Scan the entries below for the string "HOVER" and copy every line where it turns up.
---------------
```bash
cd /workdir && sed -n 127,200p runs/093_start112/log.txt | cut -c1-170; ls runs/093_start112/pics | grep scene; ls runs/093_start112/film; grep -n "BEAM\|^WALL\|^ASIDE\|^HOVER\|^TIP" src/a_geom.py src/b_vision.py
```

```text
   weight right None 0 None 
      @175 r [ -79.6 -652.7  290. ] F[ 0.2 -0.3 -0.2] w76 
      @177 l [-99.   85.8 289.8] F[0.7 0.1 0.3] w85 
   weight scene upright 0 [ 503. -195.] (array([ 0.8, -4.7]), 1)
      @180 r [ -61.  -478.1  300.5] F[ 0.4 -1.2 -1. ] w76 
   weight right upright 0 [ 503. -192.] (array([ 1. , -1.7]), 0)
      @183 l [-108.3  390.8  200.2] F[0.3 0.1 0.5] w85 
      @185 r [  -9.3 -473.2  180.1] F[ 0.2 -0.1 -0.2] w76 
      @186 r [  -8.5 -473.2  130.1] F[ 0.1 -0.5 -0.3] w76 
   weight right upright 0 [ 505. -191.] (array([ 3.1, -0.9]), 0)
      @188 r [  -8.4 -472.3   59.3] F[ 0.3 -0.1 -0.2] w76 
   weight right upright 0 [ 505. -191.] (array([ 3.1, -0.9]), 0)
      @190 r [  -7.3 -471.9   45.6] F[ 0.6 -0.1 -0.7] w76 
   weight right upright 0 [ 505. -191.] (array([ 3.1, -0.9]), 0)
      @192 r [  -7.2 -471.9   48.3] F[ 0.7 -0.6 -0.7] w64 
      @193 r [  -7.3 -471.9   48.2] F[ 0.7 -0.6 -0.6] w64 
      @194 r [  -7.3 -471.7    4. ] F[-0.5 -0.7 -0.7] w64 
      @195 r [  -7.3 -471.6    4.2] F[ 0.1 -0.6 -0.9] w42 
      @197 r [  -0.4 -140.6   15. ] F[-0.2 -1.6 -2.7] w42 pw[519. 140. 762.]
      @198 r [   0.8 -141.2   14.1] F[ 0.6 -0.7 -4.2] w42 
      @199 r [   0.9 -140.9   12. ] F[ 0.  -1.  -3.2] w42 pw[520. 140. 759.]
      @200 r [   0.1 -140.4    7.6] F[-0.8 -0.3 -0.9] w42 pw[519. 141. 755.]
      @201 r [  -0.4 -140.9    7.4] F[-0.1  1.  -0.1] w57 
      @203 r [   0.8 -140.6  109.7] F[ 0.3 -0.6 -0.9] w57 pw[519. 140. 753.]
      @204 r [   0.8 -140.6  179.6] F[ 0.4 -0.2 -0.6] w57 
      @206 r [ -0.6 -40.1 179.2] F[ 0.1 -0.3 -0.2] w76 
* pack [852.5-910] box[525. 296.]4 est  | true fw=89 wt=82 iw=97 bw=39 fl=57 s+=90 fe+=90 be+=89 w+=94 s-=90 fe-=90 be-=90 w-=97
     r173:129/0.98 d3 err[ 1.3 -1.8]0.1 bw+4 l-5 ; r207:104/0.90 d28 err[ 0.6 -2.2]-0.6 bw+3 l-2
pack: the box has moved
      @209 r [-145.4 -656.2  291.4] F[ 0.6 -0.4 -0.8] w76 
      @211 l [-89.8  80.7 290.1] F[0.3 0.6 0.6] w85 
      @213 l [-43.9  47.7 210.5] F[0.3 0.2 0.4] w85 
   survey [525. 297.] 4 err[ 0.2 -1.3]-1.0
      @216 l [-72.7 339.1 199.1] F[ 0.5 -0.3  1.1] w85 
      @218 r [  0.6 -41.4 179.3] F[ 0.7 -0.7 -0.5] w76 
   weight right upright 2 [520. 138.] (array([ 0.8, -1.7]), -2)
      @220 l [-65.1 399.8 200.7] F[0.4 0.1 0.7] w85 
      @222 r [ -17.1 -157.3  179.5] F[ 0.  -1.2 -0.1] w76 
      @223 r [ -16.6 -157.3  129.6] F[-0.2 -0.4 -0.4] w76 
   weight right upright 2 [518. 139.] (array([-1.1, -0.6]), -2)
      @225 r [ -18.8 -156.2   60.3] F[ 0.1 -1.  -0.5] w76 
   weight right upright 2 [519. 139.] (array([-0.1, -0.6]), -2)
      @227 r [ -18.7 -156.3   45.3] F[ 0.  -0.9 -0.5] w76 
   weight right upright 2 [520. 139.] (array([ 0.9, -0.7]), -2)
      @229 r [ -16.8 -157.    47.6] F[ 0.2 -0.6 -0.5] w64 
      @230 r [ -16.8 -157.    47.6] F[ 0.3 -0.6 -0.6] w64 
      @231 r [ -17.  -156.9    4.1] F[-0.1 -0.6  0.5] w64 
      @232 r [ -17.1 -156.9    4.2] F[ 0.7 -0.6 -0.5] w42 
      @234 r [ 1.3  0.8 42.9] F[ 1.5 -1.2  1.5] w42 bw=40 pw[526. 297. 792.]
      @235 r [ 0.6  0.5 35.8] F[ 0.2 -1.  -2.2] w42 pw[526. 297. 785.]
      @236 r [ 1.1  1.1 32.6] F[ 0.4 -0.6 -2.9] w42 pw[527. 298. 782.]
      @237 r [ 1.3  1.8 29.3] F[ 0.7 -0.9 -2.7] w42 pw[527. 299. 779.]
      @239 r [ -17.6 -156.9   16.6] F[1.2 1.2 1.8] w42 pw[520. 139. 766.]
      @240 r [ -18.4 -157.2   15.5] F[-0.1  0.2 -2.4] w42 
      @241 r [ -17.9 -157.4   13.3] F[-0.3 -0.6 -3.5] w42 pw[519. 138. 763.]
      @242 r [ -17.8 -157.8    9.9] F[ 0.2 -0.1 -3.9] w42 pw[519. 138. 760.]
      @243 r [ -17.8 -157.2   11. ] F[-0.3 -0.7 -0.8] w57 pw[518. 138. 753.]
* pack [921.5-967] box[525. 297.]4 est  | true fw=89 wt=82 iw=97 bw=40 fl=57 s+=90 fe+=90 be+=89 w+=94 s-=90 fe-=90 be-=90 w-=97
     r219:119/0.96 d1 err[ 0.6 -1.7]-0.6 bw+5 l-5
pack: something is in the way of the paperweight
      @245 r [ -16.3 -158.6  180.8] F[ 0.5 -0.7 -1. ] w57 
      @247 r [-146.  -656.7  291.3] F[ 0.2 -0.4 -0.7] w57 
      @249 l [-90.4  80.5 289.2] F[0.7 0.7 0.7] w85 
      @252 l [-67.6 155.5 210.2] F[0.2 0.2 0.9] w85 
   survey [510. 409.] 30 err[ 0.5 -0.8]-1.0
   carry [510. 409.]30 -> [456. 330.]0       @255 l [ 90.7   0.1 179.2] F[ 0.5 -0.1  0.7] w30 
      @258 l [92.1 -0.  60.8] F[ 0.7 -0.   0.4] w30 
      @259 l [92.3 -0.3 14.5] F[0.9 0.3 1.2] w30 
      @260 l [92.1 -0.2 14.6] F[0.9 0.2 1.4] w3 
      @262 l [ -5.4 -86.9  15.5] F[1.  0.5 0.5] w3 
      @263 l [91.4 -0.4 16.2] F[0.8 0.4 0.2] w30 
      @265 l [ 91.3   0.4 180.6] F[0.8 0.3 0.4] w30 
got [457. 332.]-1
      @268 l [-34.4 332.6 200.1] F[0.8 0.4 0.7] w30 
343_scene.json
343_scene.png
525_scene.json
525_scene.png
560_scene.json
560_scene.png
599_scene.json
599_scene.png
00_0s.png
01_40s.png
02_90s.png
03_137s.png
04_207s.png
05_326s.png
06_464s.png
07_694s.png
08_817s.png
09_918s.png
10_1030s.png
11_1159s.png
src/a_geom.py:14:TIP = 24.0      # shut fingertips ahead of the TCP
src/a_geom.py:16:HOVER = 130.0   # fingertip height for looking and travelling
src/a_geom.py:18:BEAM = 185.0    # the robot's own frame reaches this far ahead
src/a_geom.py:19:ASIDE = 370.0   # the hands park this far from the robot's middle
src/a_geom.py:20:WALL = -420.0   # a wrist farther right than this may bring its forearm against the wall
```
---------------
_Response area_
cd /workdir && sed -n 127,200p runs/093_start112/log.txt | cut -c1-170; ls runs/093_start112/pics | grep scene; ls runs/093_start112/film; grep -n "BEAM\|^WALL\|^ASIDE\|^HOVER\|^TIP" src/a_geom.py src/b_vision.py
src/a_geom.py:16:HOVER = 130.0   # fingertip height for looking and travelling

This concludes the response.